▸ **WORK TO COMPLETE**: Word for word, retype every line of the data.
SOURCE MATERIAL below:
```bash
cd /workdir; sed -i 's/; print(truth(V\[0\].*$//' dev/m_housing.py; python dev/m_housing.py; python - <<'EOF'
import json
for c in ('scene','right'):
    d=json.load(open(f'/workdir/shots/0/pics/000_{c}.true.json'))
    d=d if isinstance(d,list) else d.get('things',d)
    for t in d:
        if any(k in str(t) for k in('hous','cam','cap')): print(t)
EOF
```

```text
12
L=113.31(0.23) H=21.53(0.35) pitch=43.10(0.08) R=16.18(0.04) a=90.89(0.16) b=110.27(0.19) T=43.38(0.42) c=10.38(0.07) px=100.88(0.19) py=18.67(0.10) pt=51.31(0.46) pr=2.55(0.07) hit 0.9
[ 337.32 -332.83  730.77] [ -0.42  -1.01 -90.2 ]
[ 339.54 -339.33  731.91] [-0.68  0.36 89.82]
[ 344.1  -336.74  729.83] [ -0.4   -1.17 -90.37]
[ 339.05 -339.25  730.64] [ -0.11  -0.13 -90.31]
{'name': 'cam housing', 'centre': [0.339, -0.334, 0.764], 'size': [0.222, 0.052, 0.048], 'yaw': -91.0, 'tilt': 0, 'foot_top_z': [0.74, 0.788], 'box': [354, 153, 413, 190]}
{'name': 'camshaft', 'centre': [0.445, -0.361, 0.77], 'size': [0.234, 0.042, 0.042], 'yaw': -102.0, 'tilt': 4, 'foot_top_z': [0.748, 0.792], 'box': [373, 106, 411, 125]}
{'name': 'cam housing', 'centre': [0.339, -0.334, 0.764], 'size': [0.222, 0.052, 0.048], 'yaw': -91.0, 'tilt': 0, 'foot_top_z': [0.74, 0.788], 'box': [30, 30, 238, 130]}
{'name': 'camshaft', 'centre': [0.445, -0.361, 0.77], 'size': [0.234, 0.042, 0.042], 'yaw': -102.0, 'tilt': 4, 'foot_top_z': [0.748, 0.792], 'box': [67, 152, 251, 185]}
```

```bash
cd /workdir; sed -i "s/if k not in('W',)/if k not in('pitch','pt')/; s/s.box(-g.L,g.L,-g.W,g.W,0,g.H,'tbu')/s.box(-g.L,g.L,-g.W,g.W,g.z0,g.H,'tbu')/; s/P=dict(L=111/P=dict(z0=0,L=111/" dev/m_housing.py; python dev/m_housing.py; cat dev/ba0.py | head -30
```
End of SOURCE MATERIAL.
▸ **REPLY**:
```bash
cd /workdir; sed -i 's/; print(truth(V\[0\].*$//' dev/m_housing.py; python dev/m_housing.py; python - <<'EOF'
import json
for c in ('scene','right'):
    d=json.load(open(f'/workdir/shots/0/pics/000_{c}.true.json'))
    d=d if isinstance(d,list) else d.get('things',d)
    for t in d:
        if any(k in str(t) for k in('hous','cam','cap')): print(t)
EOF
```

```text
12
L=113.31(0.23) H=21.53(0.35) pitch=43.10(0.08) R=16.18(0.04) a=90.89(0.16) b=110.27(0.19) T=43.38(0.42) c=10.38(0.07) px=100.88(0.19) py=18.67(0.10) pt=51.31(0.46) pr=2.55(0.07) hit 0.9
[ 337.32 -332.83  730.77] [ -0.42  -1.01 -90.2 ]
[ 339.54 -339.33  731.91] [-0.68  0.36 89.82]
[ 344.1  -336.74  729.83] [ -0.4   -1.17 -90.37]
[ 339.05 -339.25  730.64] [ -0.11  -0.13 -90.31]
{'name': 'cam housing', 'centre': [0.339, -0.334, 0.764], 'size': [0.222, 0.052, 0.048], 'yaw': -91.0, 'tilt': 0, 'foot_top_z': [0.74, 0.788], 'box': [354, 153, 413, 190]}
{'name': 'camshaft', 'centre': [0.445, -0.361, 0.77], 'size': [0.234, 0.042, 0.042], 'yaw': -102.0, 'tilt': 4, 'foot_top_z': [0.748, 0.792], 'box': [373, 106, 411, 125]}
{'name': 'cam housing', 'centre': [0.339, -0.334, 0.764], 'size': [0.222, 0.052, 0.048], 'yaw': -91.0, 'tilt': 0, 'foot_top_z': [0.74, 0.788], 'box': [30, 30, 238, 130]}
{'name': 'camshaft', 'centre': [0.445, -0.361, 0.77], 'size': [0.234, 0.042, 0.042], 'yaw': -102.0, 'tilt': 4, 'foot_top_z': [0.748, 0.792], 'box': [67, 152, 251, 185]}
```

```bash
cd /workdir; sed -i "s/if k not in('W',)/if k not in('pitch','pt')/; s/s.box(-g.L,g.L,-g.W,g.W,0,g.H,'tbu')/s.box(-g.L,g.L,-g.W,g.W,g.z0,g.H,'tbu')/; s/P=dict(L=111/P=dict(z0=0,L=111/" dev/m_housing.py; python dev/m_housing.py; cat dev/ba0.py | head -30
```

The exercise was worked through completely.